Another good technique to boost the attractiveness of your offer is emotional investment. Don’t hesitate to assure the seller that you’re going to take care of the home and treat it properly. Many of the sellers are emotionally attached to the home, so giving them this kind of assurance bodes well to your offer.
The balancing act of contingencies
A standard purchase offer comes with many contingency clauses to give you an opportunity to back out of the contract should any of the stipulations become unacceptable. Unfortunately, sellers are apprehensive in dealing with buyers who put too many contingencies in the offer, especially if the home is in a seller’s market or has too many interested buyers. On the flip side, though, you need these contingencies to help you get out of a purchase agreement in case it gets messy later on.
So the question now is this: Should you remove or waive all contingencies?
Most experts in the real estate industry advise against it, saying that this removes the protection from buyers. Instead, they recommend retaining the contingency clauses but reducing the time to comply with specific tasks.

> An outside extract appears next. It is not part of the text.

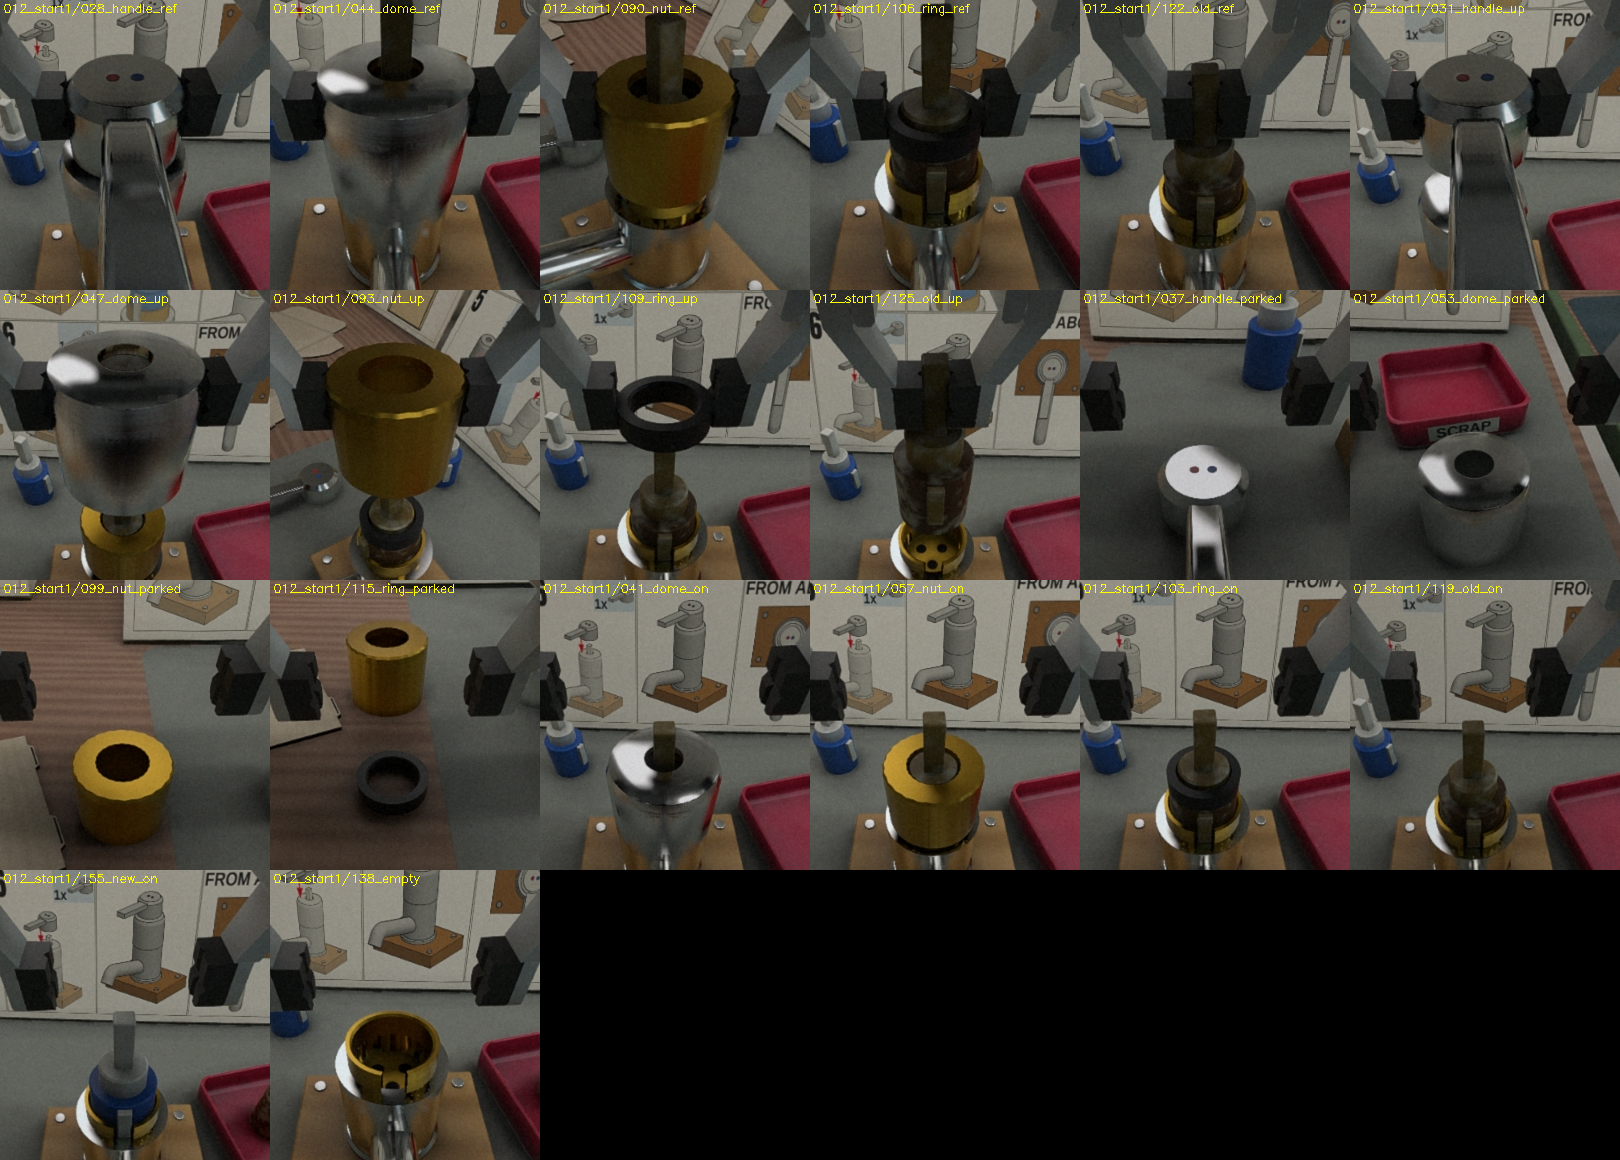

For instance, instead of making the buyer’s response to a seller’s disclosure form run for 15 days, shorten it to four or five days. The same goes for home inspection, which typically goes for two weeks but can be reduced to one. The reduction in compliance time creates a sense of urgency and commitment on your part. It tells the seller that you are serious in buying the home and that you understand how precious the seller’s time is.
Keep your emotions in check
Acting on your emotions will probably not give you the best deal in terms of purchasing a home. You have no control over everything that happens within a home purchase, especially not the seller’s decision. If the seller refuses your offer and does not give a counter-offer, don’t linger on the property. Move on and look for other options.
Likewise, if you receive a “yes” or a counter-offer from the seller, don’t celebrate all out just yet. You might find yourself deciding too haphazardly, like telling your current landlord that you’re already going to move out. Always remind yourself that nothing is set or final until it is stated in writing. In the same way, all of your responses and requests must be written for them to be declared final.